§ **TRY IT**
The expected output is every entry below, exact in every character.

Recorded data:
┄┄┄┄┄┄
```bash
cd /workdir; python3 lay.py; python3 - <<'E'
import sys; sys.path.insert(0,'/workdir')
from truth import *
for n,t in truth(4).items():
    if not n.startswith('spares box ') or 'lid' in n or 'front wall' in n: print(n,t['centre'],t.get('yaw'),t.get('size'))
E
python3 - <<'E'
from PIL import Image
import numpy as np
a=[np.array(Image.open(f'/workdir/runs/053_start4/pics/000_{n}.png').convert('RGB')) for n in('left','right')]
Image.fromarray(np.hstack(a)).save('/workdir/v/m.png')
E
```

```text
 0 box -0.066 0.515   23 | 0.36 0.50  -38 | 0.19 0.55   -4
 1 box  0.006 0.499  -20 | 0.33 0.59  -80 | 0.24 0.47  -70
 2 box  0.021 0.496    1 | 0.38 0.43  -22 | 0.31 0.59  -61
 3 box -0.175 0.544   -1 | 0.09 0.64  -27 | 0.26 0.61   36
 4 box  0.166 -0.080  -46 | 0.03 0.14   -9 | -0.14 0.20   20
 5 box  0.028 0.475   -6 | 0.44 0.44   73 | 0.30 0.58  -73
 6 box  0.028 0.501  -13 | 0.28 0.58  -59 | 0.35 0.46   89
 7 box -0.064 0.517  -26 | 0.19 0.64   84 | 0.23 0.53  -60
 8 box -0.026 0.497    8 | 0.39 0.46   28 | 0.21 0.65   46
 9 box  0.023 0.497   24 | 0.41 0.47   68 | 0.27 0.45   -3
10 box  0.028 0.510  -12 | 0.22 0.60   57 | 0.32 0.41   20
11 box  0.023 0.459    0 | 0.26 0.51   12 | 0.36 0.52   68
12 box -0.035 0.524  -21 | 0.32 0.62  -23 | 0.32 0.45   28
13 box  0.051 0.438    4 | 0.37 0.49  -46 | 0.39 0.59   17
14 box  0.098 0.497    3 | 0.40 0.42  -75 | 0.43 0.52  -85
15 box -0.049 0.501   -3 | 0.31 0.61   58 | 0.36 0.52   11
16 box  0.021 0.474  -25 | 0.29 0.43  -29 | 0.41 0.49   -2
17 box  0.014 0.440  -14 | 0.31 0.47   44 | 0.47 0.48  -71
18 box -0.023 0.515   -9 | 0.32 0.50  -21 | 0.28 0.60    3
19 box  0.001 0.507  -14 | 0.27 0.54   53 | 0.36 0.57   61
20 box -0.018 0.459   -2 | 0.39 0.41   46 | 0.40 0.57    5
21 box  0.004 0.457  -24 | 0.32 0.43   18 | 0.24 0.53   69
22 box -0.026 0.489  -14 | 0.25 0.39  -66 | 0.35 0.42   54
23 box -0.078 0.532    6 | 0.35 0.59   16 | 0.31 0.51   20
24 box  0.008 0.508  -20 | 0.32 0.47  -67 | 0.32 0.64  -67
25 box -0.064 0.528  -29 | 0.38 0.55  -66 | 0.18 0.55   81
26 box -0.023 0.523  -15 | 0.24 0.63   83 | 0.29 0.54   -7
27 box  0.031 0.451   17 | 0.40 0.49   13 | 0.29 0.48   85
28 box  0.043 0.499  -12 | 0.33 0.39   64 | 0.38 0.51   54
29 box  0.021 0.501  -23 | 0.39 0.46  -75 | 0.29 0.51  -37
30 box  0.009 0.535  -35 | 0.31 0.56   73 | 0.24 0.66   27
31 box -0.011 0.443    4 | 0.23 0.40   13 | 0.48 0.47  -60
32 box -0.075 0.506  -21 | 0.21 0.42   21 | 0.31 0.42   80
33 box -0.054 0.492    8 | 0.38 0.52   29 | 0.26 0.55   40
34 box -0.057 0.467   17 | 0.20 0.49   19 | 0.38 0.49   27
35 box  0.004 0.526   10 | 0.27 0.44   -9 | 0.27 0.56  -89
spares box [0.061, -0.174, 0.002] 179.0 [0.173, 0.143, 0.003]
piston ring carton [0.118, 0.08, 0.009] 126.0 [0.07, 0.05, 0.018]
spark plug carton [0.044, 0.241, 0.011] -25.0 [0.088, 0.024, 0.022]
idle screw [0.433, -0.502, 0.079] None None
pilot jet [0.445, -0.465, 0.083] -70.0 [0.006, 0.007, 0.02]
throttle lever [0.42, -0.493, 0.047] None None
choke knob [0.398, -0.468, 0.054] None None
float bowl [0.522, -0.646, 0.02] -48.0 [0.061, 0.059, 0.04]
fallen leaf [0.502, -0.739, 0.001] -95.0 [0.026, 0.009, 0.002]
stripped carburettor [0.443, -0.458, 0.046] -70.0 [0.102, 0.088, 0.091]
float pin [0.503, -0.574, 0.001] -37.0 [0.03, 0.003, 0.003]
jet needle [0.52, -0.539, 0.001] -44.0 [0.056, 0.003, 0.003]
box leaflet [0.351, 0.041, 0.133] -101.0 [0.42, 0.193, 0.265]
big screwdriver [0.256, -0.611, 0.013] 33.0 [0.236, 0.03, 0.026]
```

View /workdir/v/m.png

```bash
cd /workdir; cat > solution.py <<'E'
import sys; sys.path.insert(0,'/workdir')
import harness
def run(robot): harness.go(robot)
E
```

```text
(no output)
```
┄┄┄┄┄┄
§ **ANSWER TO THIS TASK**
```bash
cd /workdir; python3 lay.py; python3 - <<'E'
import sys; sys.path.insert(0,'/workdir')
from truth import *
for n,t in truth(4).items():
    if not n.startswith('spares box ') or 'lid' in n or 'front wall' in n: print(n,t['centre'],t.get('yaw'),t.get('size'))
E
python3 - <<'E'
from PIL import Image
import numpy as np
a=[np.array(Image.open(f'/workdir/runs/053_start4/pics/000_{n}.png').convert('RGB')) for n in('left','right')]
Image.fromarray(np.hstack(a)).save('/workdir/v/m.png')
E
```

```text
 0 box -0.066 0.515   23 | 0.36 0.50  -38 | 0.19 0.55   -4
 1 box  0.006 0.499  -20 | 0.33 0.59  -80 | 0.24 0.47  -70
 2 box  0.021 0.496    1 | 0.38 0.43  -22 | 0.31 0.59  -61
 3 box -0.175 0.544   -1 | 0.09 0.64  -27 | 0.26 0.61   36
 4 box  0.166 -0.080  -46 | 0.03 0.14   -9 | -0.14 0.20   20
 5 box  0.028 0.475   -6 | 0.44 0.44   73 | 0.30 0.58  -73
 6 box  0.028 0.501  -13 | 0.28 0.58  -59 | 0.35 0.46   89
 7 box -0.064 0.517  -26 | 0.19 0.64   84 | 0.23 0.53  -60
 8 box -0.026 0.497    8 | 0.39 0.46   28 | 0.21 0.65   46
 9 box  0.023 0.497   24 | 0.41 0.47   68 | 0.27 0.45   -3
10 box  0.028 0.510  -12 | 0.22 0.60   57 | 0.32 0.41   20
11 box  0.023 0.459    0 | 0.26 0.51   12 | 0.36 0.52   68
12 box -0.035 0.524  -21 | 0.32 0.62  -23 | 0.32 0.45   28
13 box  0.051 0.438    4 | 0.37 0.49  -46 | 0.39 0.59   17
14 box  0.098 0.497    3 | 0.40 0.42  -75 | 0.43 0.52  -85
15 box -0.049 0.501   -3 | 0.31 0.61   58 | 0.36 0.52   11
16 box  0.021 0.474  -25 | 0.29 0.43  -29 | 0.41 0.49   -2
17 box  0.014 0.440  -14 | 0.31 0.47   44 | 0.47 0.48  -71
18 box -0.023 0.515   -9 | 0.32 0.50  -21 | 0.28 0.60    3
19 box  0.001 0.507  -14 | 0.27 0.54   53 | 0.36 0.57   61
20 box -0.018 0.459   -2 | 0.39 0.41   46 | 0.40 0.57    5
21 box  0.004 0.457  -24 | 0.32 0.43   18 | 0.24 0.53   69
22 box -0.026 0.489  -14 | 0.25 0.39  -66 | 0.35 0.42   54
23 box -0.078 0.532    6 | 0.35 0.59   16 | 0.31 0.51   20
24 box  0.008 0.508  -20 | 0.32 0.47  -67 | 0.32 0.64  -67
25 box -0.064 0.528  -29 | 0.38 0.55  -66 | 0.18 0.55   81
26 box -0.023 0.523  -15 | 0.24 0.63   83 | 0.29 0.54   -7
27 box  0.031 0.451   17 | 0.40 0.49   13 | 0.29 0.48   85
28 box  0.043 0.499  -12 | 0.33 0.39   64 | 0.38 0.51   54
29 box  0.021 0.501  -23 | 0.39 0.46  -75 | 0.29 0.51  -37
30 box  0.009 0.535  -35 | 0.31 0.56   73 | 0.24 0.66   27
31 box -0.011 0.443    4 | 0.23 0.40   13 | 0.48 0.47  -60
32 box -0.075 0.506  -21 | 0.21 0.42   21 | 0.31 0.42   80
33 box -0.054 0.492    8 | 0.38 0.52   29 | 0.26 0.55   40
34 box -0.057 0.467   17 | 0.20 0.49   19 | 0.38 0.49   27
35 box  0.004 0.526   10 | 0.27 0.44   -9 | 0.27 0.56  -89
spares box [0.061, -0.174, 0.002] 179.0 [0.173, 0.143, 0.003]
piston ring carton [0.118, 0.08, 0.009] 126.0 [0.07, 0.05, 0.018]
spark plug carton [0.044, 0.241, 0.011] -25.0 [0.088, 0.024, 0.022]
idle screw [0.433, -0.502, 0.079] None None
pilot jet [0.445, -0.465, 0.083] -70.0 [0.006, 0.007, 0.02]
throttle lever [0.42, -0.493, 0.047] None None
choke knob [0.398, -0.468, 0.054] None None
float bowl [0.522, -0.646, 0.02] -48.0 [0.061, 0.059, 0.04]
fallen leaf [0.502, -0.739, 0.001] -95.0 [0.026, 0.009, 0.002]
stripped carburettor [0.443, -0.458, 0.046] -70.0 [0.102, 0.088, 0.091]
float pin [0.503, -0.574, 0.001] -37.0 [0.03, 0.003, 0.003]
jet needle [0.52, -0.539, 0.001] -44.0 [0.056, 0.003, 0.003]
box leaflet [0.351, 0.041, 0.133] -101.0 [0.42, 0.193, 0.265]
big screwdriver [0.256, -0.611, 0.013] 33.0 [0.236, 0.03, 0.026]
```

View /workdir/v/m.png

```bash
cd /workdir; cat > solution.py <<'E'
import sys; sys.path.insert(0,'/workdir')
import harness
def run(robot): harness.go(robot)
E
```

```text
(no output)
```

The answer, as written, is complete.